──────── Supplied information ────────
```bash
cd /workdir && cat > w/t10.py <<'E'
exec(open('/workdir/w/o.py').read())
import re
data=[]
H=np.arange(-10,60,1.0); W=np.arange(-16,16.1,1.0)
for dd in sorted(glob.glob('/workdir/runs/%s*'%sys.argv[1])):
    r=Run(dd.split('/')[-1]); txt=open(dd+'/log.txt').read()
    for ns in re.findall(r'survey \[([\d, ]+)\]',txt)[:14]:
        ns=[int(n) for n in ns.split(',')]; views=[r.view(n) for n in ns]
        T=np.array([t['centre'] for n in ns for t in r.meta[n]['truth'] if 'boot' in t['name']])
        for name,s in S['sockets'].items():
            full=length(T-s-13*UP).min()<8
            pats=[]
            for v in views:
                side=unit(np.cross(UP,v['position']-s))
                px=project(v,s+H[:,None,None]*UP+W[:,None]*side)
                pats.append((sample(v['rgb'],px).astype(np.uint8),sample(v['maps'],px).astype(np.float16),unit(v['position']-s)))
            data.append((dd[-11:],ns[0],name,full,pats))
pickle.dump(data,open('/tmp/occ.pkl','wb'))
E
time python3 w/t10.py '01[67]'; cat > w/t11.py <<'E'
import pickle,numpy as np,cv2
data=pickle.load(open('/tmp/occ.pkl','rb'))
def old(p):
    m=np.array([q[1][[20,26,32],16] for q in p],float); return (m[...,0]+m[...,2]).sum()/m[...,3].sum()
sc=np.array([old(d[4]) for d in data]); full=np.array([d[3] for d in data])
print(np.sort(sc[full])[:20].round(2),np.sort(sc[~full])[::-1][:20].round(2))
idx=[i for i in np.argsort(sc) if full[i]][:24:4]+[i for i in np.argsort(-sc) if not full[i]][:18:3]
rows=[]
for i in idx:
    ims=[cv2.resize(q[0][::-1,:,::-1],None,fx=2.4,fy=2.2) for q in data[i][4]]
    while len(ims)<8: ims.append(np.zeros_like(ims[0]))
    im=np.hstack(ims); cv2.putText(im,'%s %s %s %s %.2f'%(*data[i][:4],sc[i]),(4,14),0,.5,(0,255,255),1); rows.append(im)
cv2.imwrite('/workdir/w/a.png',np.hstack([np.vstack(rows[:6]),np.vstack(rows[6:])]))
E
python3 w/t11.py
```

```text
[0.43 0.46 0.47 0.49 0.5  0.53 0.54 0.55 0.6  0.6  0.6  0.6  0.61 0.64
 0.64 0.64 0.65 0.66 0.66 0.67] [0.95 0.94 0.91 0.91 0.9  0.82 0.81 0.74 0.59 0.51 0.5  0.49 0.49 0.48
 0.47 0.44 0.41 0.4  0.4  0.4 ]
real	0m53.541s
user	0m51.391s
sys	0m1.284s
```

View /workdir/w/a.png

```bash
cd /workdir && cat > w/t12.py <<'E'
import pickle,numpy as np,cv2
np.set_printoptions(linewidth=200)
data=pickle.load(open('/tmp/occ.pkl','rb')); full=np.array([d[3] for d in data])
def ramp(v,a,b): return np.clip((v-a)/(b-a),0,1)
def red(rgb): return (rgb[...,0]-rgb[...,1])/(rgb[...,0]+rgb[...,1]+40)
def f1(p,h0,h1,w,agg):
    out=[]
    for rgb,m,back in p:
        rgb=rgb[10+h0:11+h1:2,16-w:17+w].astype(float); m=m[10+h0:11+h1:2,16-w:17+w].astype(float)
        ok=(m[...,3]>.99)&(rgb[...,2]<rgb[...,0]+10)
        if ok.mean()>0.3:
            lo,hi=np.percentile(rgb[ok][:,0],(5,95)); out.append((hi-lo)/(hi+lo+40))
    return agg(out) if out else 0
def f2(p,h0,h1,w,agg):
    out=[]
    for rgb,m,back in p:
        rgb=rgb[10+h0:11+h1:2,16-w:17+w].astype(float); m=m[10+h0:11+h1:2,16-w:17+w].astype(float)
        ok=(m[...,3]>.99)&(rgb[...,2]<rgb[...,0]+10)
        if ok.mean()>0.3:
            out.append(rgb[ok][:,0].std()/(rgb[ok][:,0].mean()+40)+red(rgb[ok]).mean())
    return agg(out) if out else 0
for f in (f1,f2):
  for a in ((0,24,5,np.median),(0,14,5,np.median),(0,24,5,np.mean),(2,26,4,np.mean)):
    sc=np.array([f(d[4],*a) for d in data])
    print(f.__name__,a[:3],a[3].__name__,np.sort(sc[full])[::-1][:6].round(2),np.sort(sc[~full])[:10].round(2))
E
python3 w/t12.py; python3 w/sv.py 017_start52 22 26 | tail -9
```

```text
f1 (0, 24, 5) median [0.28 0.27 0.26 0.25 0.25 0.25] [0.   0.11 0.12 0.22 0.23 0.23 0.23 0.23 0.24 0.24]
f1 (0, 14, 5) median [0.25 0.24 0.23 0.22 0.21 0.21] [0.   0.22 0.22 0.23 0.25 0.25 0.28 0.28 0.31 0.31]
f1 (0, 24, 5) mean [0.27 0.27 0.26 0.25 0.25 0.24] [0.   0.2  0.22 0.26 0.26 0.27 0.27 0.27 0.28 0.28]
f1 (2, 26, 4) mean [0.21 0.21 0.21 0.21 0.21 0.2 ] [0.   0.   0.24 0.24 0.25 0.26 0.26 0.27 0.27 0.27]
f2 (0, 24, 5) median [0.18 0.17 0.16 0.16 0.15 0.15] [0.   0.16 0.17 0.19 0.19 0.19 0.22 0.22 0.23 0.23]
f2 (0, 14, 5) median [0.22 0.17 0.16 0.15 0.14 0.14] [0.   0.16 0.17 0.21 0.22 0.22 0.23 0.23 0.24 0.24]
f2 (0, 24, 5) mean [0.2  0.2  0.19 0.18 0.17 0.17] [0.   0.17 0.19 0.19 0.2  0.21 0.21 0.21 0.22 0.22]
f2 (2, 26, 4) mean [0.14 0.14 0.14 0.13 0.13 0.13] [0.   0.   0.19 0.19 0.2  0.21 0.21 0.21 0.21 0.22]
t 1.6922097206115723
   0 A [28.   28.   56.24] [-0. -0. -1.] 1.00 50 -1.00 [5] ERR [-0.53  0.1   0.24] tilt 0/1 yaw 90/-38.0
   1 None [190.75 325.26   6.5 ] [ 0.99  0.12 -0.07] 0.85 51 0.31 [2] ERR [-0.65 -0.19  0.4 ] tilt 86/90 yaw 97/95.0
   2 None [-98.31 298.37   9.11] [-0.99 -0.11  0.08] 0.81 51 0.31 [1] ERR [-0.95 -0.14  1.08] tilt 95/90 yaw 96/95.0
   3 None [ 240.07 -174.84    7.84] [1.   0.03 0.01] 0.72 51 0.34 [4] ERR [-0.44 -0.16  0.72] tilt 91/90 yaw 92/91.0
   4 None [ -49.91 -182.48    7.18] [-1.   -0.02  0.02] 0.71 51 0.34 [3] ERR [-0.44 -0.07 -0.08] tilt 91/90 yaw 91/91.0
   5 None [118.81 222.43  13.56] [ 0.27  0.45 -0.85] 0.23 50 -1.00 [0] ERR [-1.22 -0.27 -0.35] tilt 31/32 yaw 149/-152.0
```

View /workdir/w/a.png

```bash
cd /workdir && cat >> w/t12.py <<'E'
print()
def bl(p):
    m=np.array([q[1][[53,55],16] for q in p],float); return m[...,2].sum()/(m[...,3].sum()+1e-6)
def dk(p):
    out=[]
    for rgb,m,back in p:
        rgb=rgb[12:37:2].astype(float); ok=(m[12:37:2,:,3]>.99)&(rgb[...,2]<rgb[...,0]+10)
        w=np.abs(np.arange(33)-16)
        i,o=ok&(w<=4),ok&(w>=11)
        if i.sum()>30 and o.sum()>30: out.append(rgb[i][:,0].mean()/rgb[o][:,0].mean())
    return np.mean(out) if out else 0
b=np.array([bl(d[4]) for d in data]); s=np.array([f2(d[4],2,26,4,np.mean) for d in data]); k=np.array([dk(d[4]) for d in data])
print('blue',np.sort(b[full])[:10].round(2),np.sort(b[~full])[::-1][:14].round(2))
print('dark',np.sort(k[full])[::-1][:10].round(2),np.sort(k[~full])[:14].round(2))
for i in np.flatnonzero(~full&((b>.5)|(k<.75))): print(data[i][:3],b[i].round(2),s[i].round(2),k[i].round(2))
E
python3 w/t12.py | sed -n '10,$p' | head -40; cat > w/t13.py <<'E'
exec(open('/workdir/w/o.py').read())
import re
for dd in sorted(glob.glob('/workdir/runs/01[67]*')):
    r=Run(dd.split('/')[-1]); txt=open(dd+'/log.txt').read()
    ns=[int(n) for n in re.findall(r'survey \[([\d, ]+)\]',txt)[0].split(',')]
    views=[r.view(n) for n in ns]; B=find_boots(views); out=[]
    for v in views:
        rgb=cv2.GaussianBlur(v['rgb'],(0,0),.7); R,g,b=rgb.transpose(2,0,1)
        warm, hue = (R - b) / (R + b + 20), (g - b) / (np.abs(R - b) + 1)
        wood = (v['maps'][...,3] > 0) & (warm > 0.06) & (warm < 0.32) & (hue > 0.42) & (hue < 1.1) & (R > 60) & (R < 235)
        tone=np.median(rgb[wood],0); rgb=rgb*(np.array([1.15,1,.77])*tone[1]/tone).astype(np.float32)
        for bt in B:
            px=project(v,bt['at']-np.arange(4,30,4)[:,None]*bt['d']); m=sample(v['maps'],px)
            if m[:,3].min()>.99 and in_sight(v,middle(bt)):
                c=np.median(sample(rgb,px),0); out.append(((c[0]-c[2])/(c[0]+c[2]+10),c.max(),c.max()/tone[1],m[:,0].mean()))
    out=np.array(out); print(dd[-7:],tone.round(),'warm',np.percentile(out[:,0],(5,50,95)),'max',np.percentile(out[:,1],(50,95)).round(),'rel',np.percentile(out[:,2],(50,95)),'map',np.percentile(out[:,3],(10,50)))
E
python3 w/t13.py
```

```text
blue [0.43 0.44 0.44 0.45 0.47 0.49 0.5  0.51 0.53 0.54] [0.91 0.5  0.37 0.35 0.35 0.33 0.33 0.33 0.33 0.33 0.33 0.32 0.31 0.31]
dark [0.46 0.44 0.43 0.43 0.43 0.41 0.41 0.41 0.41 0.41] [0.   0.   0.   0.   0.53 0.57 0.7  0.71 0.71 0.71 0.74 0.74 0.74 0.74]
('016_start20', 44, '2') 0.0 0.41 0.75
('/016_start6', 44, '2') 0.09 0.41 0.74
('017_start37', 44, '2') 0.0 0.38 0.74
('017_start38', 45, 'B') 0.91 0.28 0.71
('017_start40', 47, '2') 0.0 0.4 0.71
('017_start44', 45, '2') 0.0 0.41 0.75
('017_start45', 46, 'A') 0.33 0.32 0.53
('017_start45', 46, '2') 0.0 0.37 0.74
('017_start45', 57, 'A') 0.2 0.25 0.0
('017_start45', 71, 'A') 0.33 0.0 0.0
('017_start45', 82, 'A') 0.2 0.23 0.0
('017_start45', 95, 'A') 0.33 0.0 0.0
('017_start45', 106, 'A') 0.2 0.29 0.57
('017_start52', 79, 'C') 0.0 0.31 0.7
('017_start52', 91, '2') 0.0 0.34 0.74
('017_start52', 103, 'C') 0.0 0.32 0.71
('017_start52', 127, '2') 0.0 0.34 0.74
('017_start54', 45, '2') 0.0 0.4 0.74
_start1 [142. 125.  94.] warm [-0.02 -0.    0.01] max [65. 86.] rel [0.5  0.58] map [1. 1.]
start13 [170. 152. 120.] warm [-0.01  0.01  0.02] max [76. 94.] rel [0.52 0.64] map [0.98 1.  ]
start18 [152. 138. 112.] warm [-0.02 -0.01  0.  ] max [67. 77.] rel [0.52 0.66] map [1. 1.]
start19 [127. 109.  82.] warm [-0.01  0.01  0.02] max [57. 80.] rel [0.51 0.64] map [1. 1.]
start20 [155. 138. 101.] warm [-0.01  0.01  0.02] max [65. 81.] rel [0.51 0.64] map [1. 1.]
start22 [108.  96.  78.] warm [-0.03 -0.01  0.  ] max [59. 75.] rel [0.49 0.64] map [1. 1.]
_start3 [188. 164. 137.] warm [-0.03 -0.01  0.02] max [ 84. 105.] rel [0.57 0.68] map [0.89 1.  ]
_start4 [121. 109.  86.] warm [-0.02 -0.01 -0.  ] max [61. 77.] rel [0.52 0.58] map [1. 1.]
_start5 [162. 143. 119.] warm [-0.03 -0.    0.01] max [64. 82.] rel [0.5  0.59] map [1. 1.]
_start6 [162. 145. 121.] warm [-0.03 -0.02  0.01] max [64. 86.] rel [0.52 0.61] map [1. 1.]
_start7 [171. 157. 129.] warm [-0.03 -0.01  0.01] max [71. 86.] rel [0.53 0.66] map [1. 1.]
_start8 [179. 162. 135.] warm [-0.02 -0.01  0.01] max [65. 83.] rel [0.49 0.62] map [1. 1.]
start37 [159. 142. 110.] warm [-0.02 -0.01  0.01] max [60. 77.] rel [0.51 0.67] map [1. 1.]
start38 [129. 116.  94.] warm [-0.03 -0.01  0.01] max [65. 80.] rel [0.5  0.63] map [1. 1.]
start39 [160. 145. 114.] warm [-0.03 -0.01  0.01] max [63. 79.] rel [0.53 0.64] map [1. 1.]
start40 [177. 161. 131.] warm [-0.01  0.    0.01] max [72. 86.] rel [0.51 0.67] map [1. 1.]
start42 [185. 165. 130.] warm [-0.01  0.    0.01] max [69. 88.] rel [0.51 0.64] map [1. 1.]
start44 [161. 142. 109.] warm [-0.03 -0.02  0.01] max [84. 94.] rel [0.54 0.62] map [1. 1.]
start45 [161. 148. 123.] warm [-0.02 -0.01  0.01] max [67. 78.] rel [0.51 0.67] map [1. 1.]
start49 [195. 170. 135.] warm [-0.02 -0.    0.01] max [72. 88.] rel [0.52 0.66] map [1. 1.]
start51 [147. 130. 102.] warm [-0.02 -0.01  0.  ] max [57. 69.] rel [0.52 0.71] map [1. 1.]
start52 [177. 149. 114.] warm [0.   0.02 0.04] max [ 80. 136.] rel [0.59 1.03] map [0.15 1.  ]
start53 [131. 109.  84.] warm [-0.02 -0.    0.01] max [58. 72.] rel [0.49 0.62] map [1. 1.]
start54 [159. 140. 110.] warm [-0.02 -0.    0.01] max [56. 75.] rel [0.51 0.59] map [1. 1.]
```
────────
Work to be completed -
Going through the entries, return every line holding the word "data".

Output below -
data=[]
            data.append((dd[-11:],ns[0],name,full,pats))
pickle.dump(data,open('/tmp/occ.pkl','wb'))
data=pickle.load(open('/tmp/occ.pkl','rb'))
sc=np.array([old(d[4]) for d in data]); full=np.array([d[3] for d in data])
    ims=[cv2.resize(q[0][::-1,:,::-1],None,fx=2.4,fy=2.2) for q in data[i][4]]
    im=np.hstack(ims); cv2.putText(im,'%s %s %s %s %.2f'%(*data[i][:4],sc[i]),(4,14),0,.5,(0,255,255),1); rows.append(im)
data=pickle.load(open('/tmp/occ.pkl','rb')); full=np.array([d[3] for d in data])
    sc=np.array([f(d[4],*a) for d in data])
b=np.array([bl(d[4]) for d in data]); s=np.array([f2(d[4],2,26,4,np.mean) for d in data]); k=np.array([dk(d[4]) for d in data])
for i in np.flatnonzero(~full&((b>.5)|(k<.75))): print(data[i][:3],b[i].round(2),s[i].round(2),k[i].round(2))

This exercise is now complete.